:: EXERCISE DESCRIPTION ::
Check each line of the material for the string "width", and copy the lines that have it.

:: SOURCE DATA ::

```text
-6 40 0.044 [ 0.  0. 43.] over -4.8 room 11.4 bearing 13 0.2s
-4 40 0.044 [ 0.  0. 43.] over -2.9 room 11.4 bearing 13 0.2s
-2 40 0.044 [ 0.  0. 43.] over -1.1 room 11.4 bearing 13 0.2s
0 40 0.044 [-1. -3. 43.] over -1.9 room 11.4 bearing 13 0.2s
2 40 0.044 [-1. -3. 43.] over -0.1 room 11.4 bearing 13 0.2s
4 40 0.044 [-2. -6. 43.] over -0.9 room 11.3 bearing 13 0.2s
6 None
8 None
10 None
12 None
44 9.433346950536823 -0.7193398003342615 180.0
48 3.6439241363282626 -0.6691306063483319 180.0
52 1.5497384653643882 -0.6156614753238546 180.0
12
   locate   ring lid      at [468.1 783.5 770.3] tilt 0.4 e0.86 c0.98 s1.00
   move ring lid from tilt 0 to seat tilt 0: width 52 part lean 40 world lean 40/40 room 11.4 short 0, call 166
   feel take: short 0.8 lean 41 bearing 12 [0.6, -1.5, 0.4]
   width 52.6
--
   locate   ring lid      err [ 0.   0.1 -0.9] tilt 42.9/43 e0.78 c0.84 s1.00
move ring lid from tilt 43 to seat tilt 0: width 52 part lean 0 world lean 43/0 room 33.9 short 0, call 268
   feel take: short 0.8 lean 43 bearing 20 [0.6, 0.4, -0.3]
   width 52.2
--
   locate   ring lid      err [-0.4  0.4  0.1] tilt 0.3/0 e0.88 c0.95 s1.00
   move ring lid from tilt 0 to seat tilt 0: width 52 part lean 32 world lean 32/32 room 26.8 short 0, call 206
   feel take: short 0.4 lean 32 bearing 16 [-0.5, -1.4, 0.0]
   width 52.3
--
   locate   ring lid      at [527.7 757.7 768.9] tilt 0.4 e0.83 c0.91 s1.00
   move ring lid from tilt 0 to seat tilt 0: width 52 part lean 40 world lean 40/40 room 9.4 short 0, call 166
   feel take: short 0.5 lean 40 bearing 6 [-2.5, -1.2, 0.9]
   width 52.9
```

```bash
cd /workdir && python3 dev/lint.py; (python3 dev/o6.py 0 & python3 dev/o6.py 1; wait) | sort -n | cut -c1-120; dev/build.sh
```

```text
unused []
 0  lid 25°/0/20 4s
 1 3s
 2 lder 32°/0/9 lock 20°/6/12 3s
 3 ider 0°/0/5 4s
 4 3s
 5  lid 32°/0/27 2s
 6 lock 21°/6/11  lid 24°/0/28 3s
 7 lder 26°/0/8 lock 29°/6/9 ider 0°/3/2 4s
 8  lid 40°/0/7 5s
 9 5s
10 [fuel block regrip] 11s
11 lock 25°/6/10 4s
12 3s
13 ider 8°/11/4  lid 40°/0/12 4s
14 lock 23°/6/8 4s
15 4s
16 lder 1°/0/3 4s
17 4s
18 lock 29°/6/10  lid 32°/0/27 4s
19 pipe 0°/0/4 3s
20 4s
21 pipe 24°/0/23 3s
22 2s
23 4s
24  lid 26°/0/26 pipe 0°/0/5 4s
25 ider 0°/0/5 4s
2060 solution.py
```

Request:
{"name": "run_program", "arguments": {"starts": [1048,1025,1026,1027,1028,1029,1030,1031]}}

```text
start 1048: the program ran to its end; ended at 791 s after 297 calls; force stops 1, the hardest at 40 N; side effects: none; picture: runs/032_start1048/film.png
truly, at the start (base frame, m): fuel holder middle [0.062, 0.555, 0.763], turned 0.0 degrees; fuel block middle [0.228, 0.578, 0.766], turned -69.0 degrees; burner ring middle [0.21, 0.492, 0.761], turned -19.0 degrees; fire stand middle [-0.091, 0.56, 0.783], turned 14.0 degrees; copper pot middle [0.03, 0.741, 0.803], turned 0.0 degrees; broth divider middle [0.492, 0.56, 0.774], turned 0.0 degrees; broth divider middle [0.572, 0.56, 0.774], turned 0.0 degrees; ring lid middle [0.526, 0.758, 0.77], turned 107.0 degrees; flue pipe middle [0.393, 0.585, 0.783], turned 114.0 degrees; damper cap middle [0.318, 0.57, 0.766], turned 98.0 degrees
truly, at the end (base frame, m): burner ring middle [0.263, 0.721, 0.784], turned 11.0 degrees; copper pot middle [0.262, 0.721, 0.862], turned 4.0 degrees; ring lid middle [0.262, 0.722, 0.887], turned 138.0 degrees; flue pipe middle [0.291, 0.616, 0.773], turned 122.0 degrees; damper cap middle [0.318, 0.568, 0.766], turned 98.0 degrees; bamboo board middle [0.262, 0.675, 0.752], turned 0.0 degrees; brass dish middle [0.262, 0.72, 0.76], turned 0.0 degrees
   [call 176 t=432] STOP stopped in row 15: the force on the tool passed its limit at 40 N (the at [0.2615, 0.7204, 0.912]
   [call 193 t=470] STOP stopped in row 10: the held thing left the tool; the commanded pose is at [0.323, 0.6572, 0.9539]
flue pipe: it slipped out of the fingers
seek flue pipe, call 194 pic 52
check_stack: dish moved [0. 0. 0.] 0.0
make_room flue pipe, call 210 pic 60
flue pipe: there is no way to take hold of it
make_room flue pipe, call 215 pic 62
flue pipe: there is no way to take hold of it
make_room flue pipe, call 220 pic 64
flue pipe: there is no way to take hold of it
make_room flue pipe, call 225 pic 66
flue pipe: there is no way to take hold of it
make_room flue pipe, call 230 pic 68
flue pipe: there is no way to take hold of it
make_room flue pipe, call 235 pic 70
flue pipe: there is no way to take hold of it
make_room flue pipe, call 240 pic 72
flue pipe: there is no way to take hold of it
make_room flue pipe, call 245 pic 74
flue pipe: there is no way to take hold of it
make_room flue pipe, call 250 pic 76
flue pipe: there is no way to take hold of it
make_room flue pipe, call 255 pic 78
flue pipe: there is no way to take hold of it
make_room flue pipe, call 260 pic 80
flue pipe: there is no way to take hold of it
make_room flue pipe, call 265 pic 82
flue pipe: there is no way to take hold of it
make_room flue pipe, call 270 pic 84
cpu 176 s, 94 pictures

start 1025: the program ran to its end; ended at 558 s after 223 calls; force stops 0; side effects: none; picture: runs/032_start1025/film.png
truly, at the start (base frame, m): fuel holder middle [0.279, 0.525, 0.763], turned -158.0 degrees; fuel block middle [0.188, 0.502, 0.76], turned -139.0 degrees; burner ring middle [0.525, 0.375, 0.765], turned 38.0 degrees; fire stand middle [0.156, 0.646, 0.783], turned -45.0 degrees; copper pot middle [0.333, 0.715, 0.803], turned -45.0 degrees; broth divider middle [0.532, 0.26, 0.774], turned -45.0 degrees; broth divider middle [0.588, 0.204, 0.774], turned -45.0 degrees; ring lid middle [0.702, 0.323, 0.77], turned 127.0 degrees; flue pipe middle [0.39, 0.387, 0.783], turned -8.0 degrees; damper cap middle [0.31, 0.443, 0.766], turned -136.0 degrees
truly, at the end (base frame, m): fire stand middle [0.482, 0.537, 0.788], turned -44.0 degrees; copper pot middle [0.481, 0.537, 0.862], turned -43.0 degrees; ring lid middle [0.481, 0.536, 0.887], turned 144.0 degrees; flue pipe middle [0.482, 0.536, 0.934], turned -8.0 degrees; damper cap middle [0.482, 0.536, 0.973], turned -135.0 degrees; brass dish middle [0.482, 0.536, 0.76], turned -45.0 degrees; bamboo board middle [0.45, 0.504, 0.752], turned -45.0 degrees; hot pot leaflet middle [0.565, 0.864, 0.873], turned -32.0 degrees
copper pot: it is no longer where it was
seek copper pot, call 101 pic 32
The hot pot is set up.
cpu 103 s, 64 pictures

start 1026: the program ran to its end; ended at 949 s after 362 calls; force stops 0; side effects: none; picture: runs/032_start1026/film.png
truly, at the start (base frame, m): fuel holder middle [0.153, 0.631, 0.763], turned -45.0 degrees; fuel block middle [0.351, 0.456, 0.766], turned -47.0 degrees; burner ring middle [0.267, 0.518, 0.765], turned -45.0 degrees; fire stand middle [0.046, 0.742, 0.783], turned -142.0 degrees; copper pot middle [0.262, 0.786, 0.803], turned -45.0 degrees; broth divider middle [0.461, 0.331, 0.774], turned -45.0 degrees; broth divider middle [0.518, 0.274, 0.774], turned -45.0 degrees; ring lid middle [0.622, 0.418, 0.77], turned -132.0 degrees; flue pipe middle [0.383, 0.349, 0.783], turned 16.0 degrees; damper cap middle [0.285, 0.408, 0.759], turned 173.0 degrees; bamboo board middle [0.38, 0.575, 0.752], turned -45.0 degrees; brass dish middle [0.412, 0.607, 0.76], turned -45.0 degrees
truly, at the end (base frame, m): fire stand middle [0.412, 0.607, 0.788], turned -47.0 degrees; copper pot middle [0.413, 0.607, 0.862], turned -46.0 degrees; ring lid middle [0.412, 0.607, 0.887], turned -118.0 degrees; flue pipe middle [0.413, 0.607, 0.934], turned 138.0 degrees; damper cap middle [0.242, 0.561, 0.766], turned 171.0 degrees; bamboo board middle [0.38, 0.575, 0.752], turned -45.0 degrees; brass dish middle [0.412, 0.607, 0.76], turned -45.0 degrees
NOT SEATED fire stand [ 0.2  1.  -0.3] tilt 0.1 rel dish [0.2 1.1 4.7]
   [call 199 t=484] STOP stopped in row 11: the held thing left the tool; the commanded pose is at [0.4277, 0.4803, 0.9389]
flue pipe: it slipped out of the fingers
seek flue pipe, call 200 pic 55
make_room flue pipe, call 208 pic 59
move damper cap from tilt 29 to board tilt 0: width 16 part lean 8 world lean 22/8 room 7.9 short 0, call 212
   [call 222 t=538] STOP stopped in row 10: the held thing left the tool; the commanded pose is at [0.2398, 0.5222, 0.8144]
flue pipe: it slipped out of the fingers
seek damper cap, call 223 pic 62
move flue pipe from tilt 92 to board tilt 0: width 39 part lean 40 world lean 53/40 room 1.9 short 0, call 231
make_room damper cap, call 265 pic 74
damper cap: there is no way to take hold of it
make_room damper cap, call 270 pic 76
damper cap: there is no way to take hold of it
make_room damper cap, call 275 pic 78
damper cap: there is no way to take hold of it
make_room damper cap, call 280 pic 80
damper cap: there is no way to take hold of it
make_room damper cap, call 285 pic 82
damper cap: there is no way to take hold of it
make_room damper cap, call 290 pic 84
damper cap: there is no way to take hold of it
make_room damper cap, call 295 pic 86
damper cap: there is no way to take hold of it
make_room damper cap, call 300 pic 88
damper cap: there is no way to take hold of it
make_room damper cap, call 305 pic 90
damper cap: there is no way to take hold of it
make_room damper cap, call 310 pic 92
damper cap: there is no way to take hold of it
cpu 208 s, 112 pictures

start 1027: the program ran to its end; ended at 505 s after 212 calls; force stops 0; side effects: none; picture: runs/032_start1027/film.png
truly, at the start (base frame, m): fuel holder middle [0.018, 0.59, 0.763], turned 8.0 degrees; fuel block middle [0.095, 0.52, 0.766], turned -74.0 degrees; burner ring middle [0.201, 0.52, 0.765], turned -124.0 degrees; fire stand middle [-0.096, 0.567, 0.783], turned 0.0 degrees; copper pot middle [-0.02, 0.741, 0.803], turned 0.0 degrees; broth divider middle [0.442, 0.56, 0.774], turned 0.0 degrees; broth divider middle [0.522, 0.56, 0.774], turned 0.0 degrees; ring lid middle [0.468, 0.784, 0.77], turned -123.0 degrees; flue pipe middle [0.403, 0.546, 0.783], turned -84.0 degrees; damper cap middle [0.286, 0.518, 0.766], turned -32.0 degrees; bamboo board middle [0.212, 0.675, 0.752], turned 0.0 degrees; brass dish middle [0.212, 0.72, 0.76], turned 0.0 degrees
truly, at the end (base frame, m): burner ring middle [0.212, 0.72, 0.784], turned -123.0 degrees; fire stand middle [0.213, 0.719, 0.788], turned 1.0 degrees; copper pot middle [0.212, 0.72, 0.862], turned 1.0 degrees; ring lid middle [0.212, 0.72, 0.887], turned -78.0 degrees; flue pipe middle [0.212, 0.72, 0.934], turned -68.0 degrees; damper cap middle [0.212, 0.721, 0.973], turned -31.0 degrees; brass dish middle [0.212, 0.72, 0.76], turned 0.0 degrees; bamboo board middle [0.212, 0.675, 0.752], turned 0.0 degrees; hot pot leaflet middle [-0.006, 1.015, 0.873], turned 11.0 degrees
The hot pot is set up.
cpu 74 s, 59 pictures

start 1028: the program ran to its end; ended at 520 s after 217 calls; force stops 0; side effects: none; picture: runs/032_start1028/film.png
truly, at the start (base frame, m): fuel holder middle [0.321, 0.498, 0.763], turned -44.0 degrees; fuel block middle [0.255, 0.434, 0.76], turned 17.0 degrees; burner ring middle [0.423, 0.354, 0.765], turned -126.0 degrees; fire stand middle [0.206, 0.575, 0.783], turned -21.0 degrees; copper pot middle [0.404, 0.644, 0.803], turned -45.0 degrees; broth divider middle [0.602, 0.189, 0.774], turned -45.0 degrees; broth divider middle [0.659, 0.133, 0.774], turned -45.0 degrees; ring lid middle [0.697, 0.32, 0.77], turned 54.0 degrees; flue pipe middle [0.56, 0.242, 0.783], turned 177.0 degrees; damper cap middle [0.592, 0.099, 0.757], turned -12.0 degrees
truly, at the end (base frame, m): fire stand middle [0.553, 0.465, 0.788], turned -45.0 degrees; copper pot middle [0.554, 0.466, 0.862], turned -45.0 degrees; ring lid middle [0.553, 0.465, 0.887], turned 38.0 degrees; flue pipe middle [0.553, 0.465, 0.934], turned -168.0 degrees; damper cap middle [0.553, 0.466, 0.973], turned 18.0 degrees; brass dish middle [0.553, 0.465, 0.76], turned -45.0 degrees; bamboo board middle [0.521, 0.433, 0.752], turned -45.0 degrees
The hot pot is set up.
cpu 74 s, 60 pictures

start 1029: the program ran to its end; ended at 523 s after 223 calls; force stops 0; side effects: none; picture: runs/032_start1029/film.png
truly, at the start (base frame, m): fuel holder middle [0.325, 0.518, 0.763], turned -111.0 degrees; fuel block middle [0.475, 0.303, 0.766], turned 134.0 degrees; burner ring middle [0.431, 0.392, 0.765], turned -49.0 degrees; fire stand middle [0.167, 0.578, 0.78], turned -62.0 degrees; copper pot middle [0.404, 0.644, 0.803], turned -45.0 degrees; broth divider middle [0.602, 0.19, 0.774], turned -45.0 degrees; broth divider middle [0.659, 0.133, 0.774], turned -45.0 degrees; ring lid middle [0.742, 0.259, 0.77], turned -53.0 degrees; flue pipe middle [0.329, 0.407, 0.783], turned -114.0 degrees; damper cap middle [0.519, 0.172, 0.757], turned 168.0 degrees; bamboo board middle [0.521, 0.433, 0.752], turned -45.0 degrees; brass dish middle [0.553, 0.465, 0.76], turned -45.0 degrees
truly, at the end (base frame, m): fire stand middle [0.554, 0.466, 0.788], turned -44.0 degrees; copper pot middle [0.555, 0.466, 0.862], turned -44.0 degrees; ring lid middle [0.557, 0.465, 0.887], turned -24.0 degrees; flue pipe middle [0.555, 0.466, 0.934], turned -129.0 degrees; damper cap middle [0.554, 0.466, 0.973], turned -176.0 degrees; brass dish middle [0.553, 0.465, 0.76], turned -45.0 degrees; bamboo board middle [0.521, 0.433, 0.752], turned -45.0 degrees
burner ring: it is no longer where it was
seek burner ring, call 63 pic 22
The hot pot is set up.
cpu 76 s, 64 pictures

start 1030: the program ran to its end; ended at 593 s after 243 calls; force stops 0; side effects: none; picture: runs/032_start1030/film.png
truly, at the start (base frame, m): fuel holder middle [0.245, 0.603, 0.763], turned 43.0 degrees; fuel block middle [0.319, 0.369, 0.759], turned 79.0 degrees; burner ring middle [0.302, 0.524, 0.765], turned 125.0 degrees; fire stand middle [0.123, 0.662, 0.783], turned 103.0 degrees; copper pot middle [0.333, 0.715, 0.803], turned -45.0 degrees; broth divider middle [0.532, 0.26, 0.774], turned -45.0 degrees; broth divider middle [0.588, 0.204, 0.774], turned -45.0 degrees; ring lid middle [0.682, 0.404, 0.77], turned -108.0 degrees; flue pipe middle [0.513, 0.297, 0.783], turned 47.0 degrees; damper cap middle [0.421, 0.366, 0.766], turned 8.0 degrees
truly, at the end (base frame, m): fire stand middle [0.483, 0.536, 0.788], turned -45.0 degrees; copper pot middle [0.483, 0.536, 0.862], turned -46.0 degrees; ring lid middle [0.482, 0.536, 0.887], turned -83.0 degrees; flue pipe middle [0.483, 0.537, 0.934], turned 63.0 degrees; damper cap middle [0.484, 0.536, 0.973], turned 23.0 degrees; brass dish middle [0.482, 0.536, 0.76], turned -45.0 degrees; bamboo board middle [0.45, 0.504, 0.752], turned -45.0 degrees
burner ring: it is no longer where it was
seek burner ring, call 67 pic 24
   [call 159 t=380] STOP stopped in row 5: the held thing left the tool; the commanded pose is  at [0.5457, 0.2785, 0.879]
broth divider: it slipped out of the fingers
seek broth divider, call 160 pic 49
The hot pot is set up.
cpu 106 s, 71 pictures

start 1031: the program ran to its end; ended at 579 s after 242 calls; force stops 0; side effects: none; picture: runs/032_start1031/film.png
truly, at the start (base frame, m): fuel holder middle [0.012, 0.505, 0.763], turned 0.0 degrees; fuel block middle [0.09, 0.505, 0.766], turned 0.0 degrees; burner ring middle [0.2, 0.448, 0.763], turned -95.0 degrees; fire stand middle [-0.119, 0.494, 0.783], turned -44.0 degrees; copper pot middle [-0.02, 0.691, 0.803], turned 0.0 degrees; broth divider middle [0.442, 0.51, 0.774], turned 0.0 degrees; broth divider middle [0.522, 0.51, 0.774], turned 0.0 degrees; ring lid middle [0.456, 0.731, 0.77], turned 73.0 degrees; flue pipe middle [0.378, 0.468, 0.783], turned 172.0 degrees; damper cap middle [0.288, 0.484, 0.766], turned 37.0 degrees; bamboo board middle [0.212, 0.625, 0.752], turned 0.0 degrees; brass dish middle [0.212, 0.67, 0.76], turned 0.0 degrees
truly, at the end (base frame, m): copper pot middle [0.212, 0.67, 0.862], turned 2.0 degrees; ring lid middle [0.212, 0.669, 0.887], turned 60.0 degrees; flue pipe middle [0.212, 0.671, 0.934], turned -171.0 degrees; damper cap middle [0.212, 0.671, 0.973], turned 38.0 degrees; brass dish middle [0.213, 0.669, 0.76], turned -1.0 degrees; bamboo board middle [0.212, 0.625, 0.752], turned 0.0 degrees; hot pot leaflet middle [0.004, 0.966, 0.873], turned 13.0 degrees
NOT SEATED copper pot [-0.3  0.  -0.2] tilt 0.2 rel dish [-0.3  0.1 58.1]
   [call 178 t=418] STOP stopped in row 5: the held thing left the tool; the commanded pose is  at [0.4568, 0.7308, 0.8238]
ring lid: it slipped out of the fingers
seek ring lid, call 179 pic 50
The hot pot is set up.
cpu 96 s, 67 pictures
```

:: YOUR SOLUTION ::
   move ring lid from tilt 0 to seat tilt 0: width 52 part lean 40 world lean 40/40 room 11.4 short 0, call 166
   width 52.6
move ring lid from tilt 43 to seat tilt 0: width 52 part lean 0 world lean 43/0 room 33.9 short 0, call 268
   width 52.2
   move ring lid from tilt 0 to seat tilt 0: width 52 part lean 32 world lean 32/32 room 26.8 short 0, call 206
   width 52.3
   move ring lid from tilt 0 to seat tilt 0: width 52 part lean 40 world lean 40/40 room 9.4 short 0, call 166
   width 52.9
move damper cap from tilt 29 to board tilt 0: width 16 part lean 8 world lean 22/8 room 7.9 short 0, call 212
move flue pipe from tilt 92 to board tilt 0: width 39 part lean 40 world lean 53/40 room 1.9 short 0, call 231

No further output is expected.